Jardin, en fait c'est une sorte de cri primal ?
Je ne sais pas ! (Rires) Mais en tout cas, ça part de cette impulsion qui s’est muée en boucles. Après avoir navigué dans cette énergie très punk, j'ai découvert la musique électronique où les paroles sont plutôt simples et j’ai eu envie de redéployer de la complexité dans le texte. Alors comme ma base, c’était le rap, je me suis mis à écrire à nouveau des textes de rap. C'est ce qui s'est passé avec mon dernier album Épée. Déjà, le morceau Épée, c’est vraiment le retour au flow ; et là, avec le dernier EP One World One Shit, je suis complètement dans cette direction. Et ça fait un an et demi que je bosse sur un nouvel album qui va être très rap au niveau du texte.

Tu penses que tu vas bouger en permanence, ou à un moment, tu vas te figer dans un style ?
(Rires) Quand j'étais plus jeune,  l'un des artistes qui m'a le plus impressionné, c'était Herbie Hancock, et toute la gamme de couleurs de ce que peut aborder un artiste dans sa carrière. J'essaie de ne pas avoir trop de complexes avec cette question-là, style ou pas. Au contraire, quand on m'attend à un endroit, il y aura toujours de moi de toute façon. Je suis quelqu'un d'assez entier, donc ce que je produis, je le fais honnêtement et j'ai l'impression qu'il y a un fil conducteur : ma personnalité, mon parcours et mes expériences. Elles se lient, elles sont toujours présentes et elles se répètent dans des formes différentes, même si ça part toujours de la même histoire. Donc non, je ne crois pas que je vais m'arrêter dans un style.
Photo by Hélène Mastrandréas 000080100037 (1)

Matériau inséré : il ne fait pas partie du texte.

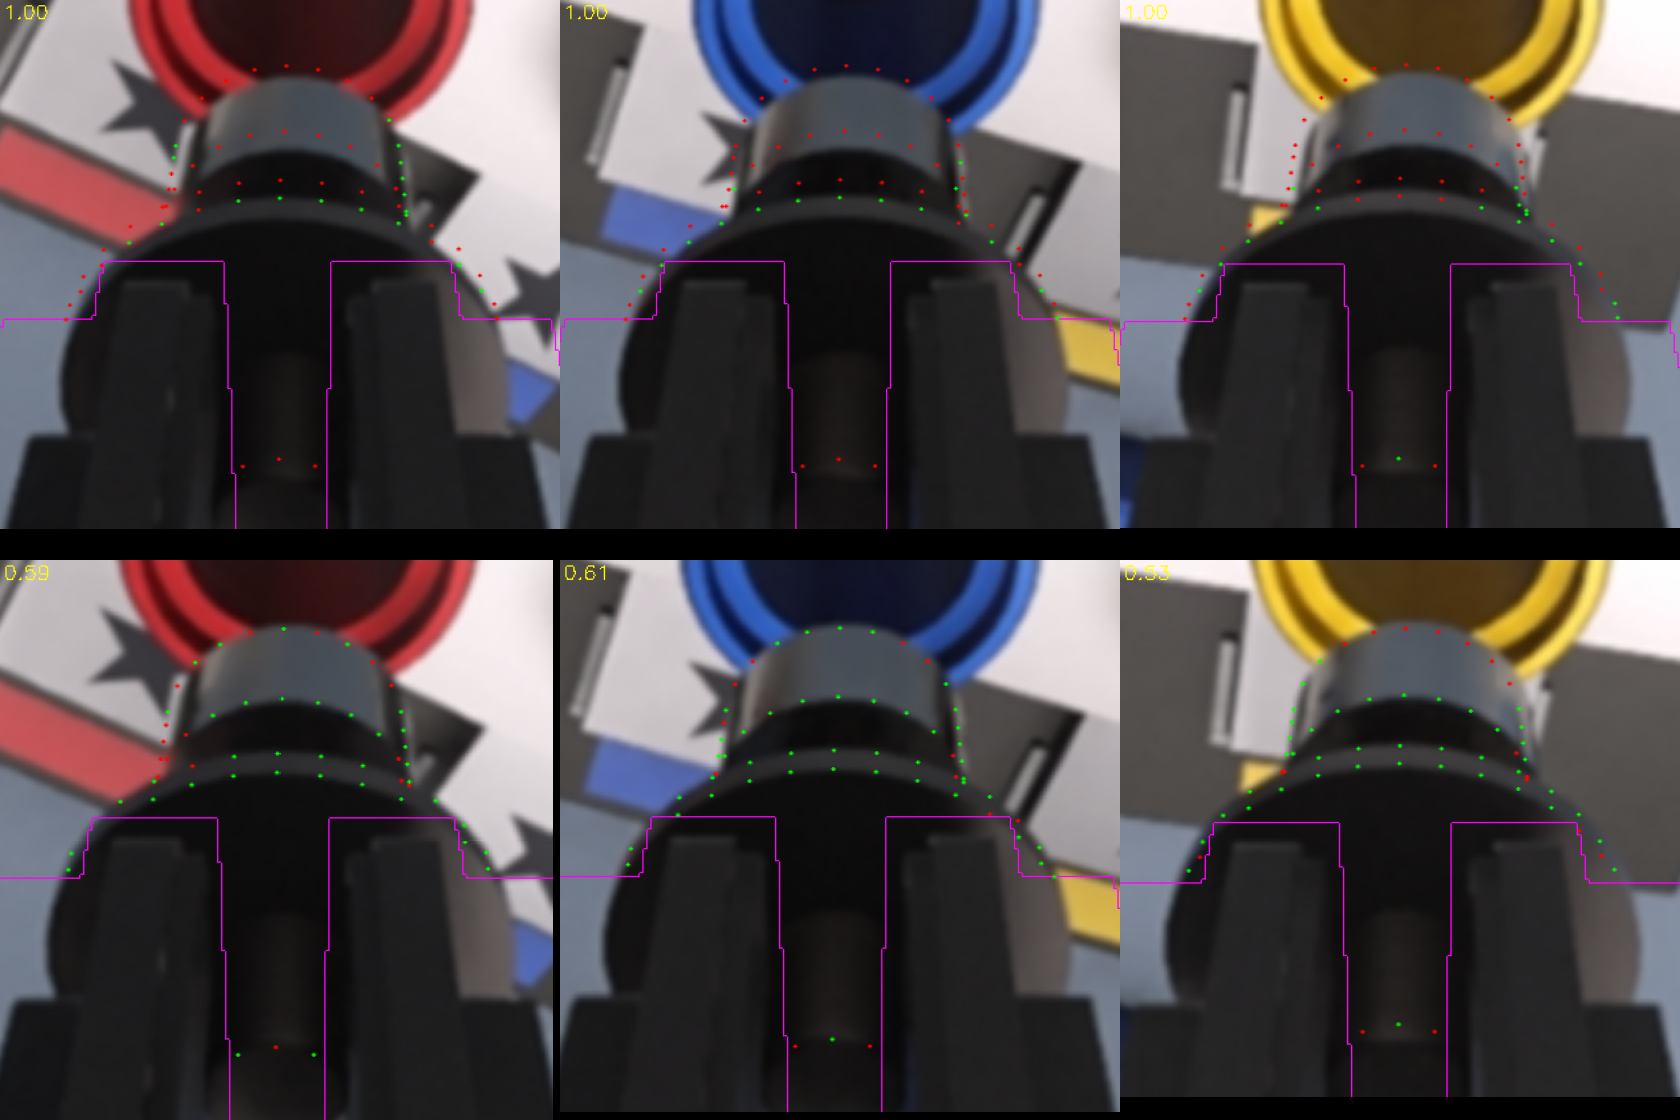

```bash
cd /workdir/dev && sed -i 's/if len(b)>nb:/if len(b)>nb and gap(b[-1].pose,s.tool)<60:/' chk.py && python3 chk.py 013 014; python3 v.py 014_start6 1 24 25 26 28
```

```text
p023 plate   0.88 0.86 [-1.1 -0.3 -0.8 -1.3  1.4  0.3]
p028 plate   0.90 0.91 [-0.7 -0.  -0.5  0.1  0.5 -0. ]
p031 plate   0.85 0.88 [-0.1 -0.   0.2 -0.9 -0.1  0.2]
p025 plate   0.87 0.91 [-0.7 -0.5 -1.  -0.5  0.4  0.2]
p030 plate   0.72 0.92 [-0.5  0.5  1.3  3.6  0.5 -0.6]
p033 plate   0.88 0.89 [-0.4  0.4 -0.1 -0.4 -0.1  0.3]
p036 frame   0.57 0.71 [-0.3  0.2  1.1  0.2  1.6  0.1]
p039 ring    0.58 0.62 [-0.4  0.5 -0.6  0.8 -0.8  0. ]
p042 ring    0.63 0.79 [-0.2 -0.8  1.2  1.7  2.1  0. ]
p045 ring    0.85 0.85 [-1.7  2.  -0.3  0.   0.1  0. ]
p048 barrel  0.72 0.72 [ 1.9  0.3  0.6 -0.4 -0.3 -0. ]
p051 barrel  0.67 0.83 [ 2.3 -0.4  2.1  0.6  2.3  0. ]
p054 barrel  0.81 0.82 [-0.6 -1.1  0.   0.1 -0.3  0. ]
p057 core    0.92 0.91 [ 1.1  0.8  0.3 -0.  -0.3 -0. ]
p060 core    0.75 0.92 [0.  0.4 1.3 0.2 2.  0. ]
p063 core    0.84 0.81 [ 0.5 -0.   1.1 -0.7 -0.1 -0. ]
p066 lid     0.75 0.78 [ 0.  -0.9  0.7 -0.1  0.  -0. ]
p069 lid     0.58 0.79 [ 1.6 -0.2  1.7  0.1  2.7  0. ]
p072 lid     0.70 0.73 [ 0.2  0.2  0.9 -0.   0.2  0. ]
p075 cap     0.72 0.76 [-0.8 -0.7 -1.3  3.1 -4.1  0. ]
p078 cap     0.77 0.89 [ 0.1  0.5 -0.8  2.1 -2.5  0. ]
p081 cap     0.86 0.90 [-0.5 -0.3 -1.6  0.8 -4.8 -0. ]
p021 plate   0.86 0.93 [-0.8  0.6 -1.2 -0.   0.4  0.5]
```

Se mettre en scène, comme tu le fais, c'est aussi une manière de singulariser ta musique ?
Ça a été très compliqué. J'ai quand même ce luxe, ce privilège, d'être un grand homme mince à la peau claire. Mais contre toute attente, j'ai un rapport au corps un peu compliqué, je ne peux pas dire que je m'aimais beaucoup, et avant Jardin, j'étais dans pas mal de projets collectifs où je ne me mettais pas forcément en avant. Avec Jardin, c'était se mettre d'accord avec soi-même et avec son corps, et ce qu'on peut dire et faire avec. Je l’ai abordé dans mes textes, il y a un rapport à l'intimité un peu de l’ordre de ce que Paul B. Preciado appelle les biopolitiques. Donc voilà, je me mets beaucoup en scène, même si j’ai l'impression qu'on sent qu'il y a encore parfois des filtres et des pudeurs. Je pense important de travailler avec son corps, mais avec méfiance ! car il y a beaucoup de sens à cet endroit-là — et donc, il faut le faire avec sérieux.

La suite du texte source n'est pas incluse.